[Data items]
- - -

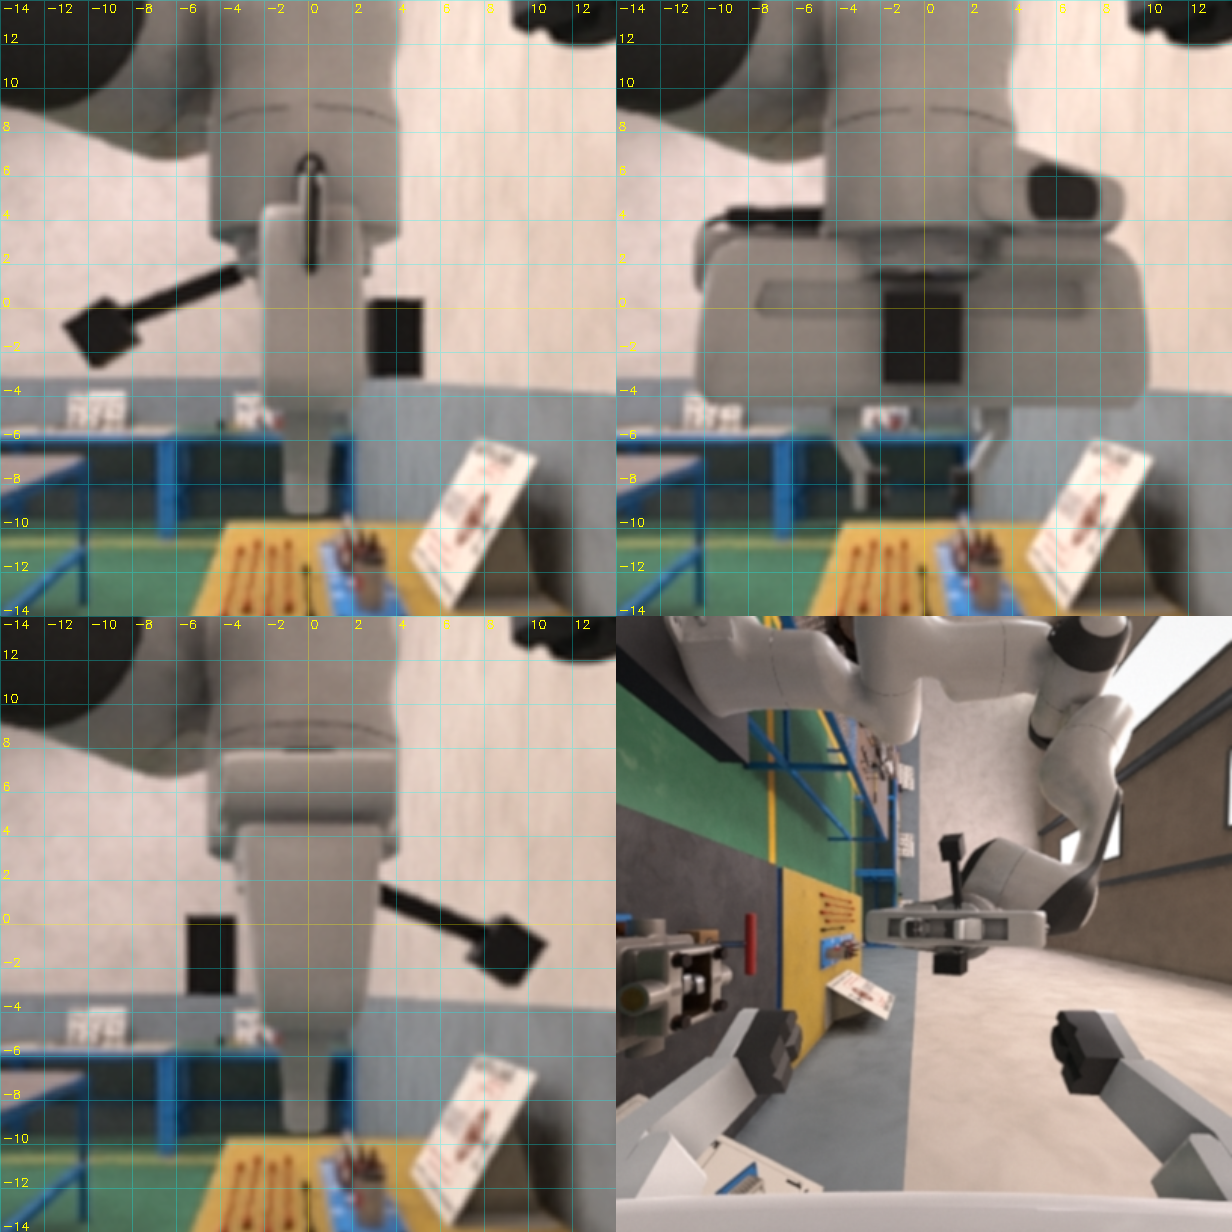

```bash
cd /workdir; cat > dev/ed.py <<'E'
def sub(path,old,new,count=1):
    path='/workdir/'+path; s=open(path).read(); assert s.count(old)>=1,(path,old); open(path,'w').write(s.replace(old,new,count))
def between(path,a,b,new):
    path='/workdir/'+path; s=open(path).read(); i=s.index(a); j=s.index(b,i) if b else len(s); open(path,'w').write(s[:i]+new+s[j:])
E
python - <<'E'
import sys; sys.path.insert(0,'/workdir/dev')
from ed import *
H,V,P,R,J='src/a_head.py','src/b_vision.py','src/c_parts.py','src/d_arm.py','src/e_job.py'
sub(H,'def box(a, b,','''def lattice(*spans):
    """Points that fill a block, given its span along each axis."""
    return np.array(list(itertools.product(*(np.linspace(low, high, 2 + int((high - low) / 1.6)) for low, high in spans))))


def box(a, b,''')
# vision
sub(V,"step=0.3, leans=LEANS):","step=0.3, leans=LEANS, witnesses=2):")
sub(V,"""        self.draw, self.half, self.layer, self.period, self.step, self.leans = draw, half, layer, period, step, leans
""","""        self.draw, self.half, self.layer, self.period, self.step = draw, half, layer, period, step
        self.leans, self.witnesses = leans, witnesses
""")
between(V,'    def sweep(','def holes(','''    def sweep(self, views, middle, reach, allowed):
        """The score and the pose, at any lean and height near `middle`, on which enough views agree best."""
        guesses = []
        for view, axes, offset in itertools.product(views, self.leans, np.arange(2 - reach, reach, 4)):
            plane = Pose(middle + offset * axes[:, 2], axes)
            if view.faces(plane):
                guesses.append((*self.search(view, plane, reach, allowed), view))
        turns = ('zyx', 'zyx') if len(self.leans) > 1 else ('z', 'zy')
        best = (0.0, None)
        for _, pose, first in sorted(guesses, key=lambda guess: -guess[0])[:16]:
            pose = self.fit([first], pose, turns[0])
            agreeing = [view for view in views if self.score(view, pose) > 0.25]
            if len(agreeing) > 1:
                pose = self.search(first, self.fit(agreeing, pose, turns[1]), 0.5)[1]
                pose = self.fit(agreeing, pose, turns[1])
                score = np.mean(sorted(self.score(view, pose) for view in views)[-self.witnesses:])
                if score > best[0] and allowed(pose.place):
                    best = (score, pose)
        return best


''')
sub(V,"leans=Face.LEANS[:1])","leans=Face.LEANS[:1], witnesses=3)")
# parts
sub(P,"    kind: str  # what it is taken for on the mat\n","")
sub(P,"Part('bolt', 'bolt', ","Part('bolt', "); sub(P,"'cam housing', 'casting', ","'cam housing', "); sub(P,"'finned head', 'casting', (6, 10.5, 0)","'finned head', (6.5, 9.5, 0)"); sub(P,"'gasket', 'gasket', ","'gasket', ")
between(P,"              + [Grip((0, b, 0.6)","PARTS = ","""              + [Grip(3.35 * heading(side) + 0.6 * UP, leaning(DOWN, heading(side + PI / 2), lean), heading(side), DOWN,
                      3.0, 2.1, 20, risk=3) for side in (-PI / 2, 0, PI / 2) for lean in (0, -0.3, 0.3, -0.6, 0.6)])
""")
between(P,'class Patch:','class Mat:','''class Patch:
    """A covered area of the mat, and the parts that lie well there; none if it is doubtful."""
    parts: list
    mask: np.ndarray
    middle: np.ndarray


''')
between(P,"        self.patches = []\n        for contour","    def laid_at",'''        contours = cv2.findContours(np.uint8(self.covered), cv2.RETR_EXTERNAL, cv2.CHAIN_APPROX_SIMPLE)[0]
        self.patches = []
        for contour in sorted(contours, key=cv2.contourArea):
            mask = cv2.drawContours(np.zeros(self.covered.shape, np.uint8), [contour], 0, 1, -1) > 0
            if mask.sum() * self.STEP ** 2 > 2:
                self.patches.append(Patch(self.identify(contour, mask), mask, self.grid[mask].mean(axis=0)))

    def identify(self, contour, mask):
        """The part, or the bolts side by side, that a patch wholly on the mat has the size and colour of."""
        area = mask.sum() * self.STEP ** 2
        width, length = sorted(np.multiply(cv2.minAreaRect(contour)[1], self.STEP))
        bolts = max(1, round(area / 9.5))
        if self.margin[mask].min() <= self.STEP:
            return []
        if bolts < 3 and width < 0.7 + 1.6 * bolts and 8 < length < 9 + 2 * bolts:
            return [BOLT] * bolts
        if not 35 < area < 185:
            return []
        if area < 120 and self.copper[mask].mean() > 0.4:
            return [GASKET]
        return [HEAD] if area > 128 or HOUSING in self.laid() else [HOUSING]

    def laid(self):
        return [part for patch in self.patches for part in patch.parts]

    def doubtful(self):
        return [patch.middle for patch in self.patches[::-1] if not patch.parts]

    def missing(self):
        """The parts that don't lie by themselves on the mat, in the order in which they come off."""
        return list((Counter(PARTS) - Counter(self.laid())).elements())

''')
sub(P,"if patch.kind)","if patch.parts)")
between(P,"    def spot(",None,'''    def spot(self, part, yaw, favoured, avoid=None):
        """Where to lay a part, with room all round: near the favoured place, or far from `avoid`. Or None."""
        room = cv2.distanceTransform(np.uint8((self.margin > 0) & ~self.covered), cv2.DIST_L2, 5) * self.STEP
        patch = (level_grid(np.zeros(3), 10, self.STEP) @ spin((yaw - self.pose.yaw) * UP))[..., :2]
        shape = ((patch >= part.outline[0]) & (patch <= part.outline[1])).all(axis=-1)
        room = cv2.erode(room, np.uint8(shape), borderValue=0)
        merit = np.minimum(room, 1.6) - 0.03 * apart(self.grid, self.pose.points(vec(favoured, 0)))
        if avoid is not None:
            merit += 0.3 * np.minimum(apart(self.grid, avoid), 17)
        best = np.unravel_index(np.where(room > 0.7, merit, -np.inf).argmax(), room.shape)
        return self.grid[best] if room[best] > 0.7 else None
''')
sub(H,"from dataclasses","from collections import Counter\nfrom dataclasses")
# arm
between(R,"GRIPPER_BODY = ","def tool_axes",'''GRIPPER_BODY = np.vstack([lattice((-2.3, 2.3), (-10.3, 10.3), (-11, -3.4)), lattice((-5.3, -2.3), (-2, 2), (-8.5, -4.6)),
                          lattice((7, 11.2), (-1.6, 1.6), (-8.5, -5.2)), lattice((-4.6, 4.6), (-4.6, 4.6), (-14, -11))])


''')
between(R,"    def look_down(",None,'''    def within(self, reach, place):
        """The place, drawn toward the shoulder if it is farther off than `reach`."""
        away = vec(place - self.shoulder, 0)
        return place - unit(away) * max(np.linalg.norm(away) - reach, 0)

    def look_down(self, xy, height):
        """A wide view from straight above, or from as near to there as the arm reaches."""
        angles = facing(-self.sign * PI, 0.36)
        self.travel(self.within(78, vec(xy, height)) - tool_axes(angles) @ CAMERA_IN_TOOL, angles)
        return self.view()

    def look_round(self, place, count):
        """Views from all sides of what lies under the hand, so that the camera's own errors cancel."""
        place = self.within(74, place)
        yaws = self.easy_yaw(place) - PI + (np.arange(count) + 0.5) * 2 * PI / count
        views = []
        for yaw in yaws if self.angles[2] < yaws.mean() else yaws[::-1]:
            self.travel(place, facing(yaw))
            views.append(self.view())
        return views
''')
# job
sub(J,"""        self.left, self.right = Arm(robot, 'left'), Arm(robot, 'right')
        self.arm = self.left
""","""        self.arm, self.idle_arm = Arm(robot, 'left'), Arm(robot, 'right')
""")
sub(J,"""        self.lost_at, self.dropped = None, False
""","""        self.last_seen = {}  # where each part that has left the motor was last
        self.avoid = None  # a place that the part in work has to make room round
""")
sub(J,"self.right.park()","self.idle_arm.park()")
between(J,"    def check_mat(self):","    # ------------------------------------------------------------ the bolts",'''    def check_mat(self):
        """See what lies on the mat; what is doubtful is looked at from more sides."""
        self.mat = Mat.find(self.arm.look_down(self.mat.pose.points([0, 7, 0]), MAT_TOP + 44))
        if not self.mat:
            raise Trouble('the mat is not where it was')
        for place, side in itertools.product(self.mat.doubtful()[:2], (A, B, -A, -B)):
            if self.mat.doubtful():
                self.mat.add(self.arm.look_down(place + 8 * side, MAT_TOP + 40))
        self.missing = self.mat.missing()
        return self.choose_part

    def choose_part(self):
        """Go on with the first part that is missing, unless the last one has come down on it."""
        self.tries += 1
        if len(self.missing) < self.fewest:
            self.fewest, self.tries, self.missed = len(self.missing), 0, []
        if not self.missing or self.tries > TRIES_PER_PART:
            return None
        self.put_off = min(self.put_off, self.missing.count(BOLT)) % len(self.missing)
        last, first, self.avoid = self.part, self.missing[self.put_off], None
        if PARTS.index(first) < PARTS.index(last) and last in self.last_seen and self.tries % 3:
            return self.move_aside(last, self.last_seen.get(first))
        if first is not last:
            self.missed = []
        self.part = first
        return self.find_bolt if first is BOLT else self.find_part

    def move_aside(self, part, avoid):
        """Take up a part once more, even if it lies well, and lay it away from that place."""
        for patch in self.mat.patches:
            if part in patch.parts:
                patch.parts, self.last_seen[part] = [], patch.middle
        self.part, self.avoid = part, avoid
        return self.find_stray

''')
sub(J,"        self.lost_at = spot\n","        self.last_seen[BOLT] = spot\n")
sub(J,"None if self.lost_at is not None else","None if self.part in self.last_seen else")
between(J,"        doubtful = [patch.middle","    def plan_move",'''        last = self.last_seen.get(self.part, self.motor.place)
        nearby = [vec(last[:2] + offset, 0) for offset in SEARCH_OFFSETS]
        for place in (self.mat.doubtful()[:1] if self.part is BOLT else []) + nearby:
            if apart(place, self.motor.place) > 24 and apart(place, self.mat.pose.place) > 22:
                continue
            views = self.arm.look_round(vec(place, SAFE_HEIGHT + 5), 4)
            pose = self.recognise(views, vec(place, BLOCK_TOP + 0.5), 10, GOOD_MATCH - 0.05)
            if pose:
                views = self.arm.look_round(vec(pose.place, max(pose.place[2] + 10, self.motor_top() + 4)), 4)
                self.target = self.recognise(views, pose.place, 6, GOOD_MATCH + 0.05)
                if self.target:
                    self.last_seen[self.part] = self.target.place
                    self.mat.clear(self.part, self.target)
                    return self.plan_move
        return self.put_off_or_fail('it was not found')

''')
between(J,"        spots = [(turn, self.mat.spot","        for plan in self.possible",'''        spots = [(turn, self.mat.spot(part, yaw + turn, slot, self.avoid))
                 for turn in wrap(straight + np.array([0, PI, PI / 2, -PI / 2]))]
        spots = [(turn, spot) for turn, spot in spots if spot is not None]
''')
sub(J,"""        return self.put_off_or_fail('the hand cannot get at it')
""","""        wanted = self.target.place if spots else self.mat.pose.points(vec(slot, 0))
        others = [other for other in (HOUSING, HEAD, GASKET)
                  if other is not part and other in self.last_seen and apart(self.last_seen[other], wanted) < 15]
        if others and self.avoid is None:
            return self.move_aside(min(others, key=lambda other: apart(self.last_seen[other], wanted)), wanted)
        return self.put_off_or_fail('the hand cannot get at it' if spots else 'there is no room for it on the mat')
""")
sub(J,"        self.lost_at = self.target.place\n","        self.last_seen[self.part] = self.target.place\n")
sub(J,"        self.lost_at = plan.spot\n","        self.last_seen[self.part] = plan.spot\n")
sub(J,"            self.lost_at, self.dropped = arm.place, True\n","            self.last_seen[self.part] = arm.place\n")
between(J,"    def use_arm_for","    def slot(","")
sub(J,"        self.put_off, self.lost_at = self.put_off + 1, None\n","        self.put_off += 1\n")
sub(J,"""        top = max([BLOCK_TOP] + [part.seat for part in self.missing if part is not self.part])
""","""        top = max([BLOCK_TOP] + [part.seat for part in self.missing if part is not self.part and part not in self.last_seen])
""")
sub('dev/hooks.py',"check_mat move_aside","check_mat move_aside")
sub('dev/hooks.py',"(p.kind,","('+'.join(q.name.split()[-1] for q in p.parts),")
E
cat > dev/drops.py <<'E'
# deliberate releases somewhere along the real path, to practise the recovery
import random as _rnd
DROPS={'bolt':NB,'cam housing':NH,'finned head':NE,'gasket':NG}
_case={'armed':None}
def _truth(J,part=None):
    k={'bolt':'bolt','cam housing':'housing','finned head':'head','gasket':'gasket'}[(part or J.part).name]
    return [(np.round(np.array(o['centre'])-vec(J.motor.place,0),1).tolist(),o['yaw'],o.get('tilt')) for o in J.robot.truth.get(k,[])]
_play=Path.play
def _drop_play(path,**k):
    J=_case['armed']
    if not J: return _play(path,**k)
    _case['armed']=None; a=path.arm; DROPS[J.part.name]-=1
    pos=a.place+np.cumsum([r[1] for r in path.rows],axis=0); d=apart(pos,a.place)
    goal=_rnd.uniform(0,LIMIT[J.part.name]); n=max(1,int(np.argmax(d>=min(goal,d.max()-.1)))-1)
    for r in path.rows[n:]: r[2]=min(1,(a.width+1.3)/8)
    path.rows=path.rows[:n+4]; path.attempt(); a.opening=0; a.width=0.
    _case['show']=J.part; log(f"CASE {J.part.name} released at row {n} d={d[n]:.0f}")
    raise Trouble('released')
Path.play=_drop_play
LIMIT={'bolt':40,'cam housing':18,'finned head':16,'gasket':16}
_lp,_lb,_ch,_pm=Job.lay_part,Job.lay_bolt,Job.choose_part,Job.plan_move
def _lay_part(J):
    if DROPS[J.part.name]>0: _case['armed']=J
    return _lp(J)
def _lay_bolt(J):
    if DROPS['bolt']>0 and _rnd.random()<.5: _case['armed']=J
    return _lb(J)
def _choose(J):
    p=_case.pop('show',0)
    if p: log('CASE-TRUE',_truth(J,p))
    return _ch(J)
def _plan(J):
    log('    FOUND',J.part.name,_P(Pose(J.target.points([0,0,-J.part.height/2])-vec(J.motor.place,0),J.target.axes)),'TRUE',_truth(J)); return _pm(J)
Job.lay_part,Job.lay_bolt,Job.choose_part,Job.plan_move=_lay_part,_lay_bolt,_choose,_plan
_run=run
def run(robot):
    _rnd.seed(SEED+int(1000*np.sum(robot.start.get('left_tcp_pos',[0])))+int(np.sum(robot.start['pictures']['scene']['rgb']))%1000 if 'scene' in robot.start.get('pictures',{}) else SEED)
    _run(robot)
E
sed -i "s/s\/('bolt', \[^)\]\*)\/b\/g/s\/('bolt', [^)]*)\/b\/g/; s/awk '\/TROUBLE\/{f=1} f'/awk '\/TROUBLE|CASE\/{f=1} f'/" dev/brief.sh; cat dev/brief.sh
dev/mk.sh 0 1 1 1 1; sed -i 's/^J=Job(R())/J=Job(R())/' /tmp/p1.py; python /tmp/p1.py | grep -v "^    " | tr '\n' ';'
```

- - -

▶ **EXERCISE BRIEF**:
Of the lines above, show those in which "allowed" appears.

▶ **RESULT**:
between(V,'    def sweep(','def holes(','''    def sweep(self, views, middle, reach, allowed):
                guesses.append((*self.search(view, plane, reach, allowed), view))
                if score > best[0] and allowed(pose.place):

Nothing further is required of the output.